—Usted quiere mantener fuera de la recluta a trescientos hombres —dijo el personaje importante—. Esto será muy costoso, Ed. Tendrá que comprar sustitutos. El precio es elevado. Como mínimo cien dólares por persona. Esto es lo que piden ahora en Nueva York. Algunos reemplazantes hasta piden tanto como quinientos dólares y hallan cinco ofrecimientos. He oído decir que algunos millonarios están ofreciendo hasta cinco mil dólares para un sustituto de sus hijos. Sin embargo, usted ofrece solamente veinte dólares. Vamos, vamos, Ed, seguro que está bromeando.
Paladeó un sorbo del excelente whisky mirando a Healey humorísticamente:
—¿Para qué ahorra tanto? No tiene esposa ni hijos ni parientes.
—Yo fui pobre una vez —dijo Healey—. Usted nunca lo fue, y por consiguiente no sabe lo que significa. Yo, sí. Yo puedo comprender por qué hay hombres que ofrecen sus almas al diablo.

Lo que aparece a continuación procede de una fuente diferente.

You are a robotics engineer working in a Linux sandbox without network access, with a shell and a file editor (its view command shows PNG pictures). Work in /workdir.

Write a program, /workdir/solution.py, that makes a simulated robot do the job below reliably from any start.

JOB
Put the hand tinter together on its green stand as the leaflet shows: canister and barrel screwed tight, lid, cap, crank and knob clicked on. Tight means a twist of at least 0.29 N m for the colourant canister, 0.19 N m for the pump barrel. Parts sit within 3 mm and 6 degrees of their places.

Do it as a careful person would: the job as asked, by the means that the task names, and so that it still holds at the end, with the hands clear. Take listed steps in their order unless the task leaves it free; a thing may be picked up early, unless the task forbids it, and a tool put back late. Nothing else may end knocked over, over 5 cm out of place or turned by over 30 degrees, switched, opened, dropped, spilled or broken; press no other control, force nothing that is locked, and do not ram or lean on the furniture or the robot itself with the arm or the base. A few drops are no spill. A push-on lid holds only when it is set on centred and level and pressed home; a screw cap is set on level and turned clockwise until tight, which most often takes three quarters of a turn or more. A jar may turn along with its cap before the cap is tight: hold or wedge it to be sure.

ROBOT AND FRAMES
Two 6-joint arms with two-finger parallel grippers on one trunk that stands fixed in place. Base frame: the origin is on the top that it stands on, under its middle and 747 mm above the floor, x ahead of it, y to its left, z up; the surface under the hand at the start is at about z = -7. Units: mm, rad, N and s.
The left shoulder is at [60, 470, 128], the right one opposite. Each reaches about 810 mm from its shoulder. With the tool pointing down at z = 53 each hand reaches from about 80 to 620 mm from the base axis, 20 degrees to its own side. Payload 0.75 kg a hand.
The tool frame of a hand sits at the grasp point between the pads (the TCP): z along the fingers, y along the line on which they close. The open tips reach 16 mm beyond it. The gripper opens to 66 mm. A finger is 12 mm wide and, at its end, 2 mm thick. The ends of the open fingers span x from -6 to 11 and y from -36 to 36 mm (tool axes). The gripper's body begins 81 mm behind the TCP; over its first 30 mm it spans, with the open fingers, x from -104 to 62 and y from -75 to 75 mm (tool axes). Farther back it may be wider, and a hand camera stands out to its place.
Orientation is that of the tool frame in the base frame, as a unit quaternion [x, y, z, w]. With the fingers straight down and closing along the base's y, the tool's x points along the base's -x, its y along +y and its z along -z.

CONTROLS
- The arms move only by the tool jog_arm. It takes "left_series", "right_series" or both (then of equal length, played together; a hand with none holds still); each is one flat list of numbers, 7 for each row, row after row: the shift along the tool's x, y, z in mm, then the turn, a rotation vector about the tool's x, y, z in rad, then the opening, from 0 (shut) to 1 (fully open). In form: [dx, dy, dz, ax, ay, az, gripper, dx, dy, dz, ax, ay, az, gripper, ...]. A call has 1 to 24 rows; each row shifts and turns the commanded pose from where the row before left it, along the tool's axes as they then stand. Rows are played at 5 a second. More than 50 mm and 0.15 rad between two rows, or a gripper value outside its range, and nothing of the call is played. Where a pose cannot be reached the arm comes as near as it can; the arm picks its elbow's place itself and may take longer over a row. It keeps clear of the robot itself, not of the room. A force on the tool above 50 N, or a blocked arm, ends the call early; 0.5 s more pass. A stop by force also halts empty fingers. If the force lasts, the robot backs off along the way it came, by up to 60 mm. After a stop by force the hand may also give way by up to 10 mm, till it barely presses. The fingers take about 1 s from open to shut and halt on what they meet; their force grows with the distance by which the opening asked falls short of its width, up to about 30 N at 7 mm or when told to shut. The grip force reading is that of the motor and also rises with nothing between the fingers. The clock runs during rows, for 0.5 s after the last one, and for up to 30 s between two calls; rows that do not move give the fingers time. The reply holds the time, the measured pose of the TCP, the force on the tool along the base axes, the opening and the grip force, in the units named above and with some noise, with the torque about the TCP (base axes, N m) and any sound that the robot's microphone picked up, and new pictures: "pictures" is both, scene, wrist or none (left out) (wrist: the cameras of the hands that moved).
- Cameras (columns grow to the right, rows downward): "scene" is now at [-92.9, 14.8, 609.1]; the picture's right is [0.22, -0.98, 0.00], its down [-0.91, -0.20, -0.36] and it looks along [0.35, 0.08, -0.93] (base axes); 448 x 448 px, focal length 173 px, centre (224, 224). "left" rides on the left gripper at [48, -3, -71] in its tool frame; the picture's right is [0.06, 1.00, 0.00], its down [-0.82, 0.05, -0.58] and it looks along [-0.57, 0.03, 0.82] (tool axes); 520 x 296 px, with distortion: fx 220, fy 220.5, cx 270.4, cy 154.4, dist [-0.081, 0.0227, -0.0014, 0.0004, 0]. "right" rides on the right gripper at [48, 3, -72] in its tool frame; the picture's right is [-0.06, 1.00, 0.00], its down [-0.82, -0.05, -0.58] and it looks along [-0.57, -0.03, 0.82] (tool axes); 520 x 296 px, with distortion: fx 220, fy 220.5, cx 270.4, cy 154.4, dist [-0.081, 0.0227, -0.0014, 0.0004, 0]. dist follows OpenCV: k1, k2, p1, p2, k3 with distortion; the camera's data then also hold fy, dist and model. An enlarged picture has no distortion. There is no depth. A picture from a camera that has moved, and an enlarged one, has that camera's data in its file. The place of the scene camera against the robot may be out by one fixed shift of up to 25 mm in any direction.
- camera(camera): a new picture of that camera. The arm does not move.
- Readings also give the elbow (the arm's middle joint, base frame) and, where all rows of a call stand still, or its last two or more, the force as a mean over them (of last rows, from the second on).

Usted no.
Estaban sentados en la biblioteca de Healey. Las paredes doradas irradiaban en la luz tormentosa. Las ventanas estaban abiertas. Todo había adquirido una densa vida, llenando la estancia con el aroma de la hierba nueva, de la tierra entibiada y del viento vaporoso. En la larga mesa de Healey había un jarrón con jacintos que parecían cabrillear con irisaciones de heliotropo mientras impregnaban el aire con su perfume.
Admirando uno de los cigarros de Healey que sostenía entre sus dedos, dijo el personaje:
—Yo creo que todo hombre si pudiera y supiera cómo hacerlo, vendería su alma al diablo. Ésta es la razón por la cual el diablo es discreto. Tendría demasiados clientes si proclamase que está en la Bolsa para la compra de almas. Bien, Ed, ¿está dispuesto a entregar el dinero?
—¿A usted? ¿O a los sustitutos?
—Vamos, vamos, Ed, no hay necesidad de ser chabacanos.
—Me debe mucho —dijo Healey—. No quiero mencionar cuánto. Esto sería «chabacano», como lo llama usted, y descortés. Le ayudé. No era usted demasiado listo en algunos aspectos. En la presente ocasión yo no le pedí que viniese aquí para discutir sobre el dinero para los sustitutos. Yo pedía solamente su influencia en Washington.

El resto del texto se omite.